Now imagine that same urn filled with eight balls, but this time you don’t know how many of each color are inside. Uncertainty isn’t just about probabilities anymore; it’s about ambiguity. You don’t have the information you need to understand your chances. Be it a game or buying and selling on the market, how can you make predictions about outcomes when the probabilities are unknown?

“This is where Bernoulli steps in,” Hansen says. With his so-called law of large numbers, the statistician “pushed us from a situation where probabilities are known to a situation where you have to use evidence to figure out probabilities.” If you draw a ball at random from an urn with a large number of balls, for example, drawing over and over again, you can begin to figure out approximately which fraction are red and which are yellow. Once you gain a sense of these percentages, you can begin to make better guesses about the probability of the next color you draw.

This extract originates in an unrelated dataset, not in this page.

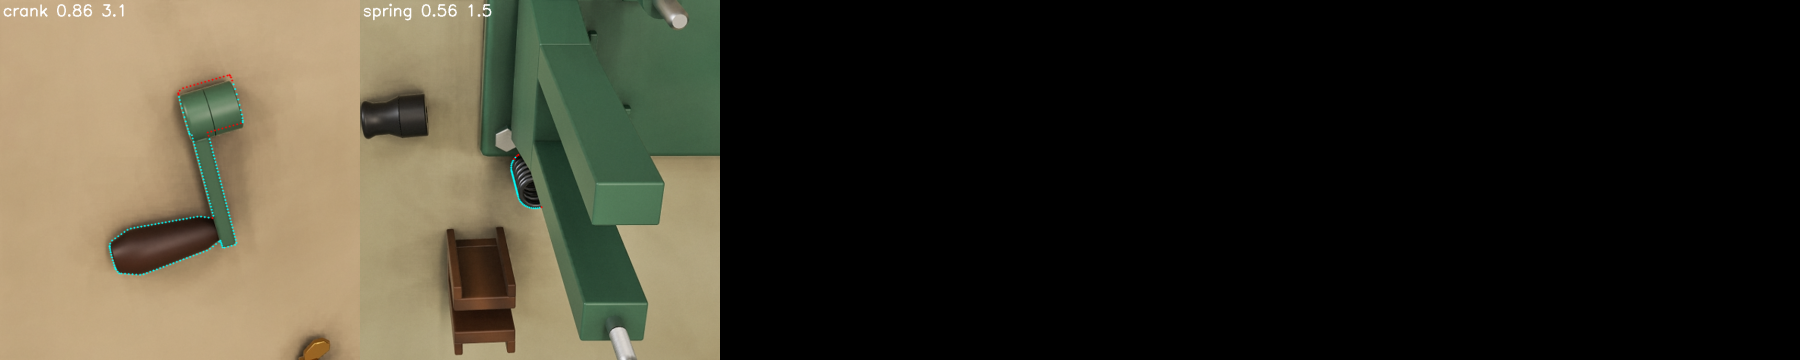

“In many respects, that’s a very simplified statement of what motivates the field of statistics,” Hansen says. “You have these overall models of things, like the question of what’s happening inside the urn, but you don’t know probabilities.”

So what happens when probabilities aren’t just unknown, but also change over time, as in real-life financial systems? What if the number of balls in the urn fluctuates while you are drawing them? Here Bernoulli’s law of large numbers falls short because even if you have evidence from the past, the future can shift on you in unexpected ways.

“One way to think about a financial crisis is as something small magnifying into something big,” Hansen says. Indeed uncertainty, like interest rates, compounds over time. Whereas many past economic models had a linear character, there has been a growing focus on non-linear (more flexible) models. In these models, Hansen says, “little jiggles within the system today can have a big impact in the future.”

By quantifying the impact of uncertainty, Hansen aims to make it a more accepted part of modeling and policymaking, particularly in areas like climate science where problems are urgent, but unknowns abound. “There’s often a big bias in public perception that if you acknowledge uncertainty to your answers, then people take you less seriously,” he says. That, he stresses, creates the danger that people who have unwarranted confidence will become the most influential policy advisors.

His advice? “Instead of pretending like you can have some omniscient view of what might happen in the future, don’t be afraid to acknowledge the uncertainty. It’s a little more complicated of a calculation, but more circumspect because it doesn’t pretend to know what will happen and this can lead to smarter decisions.”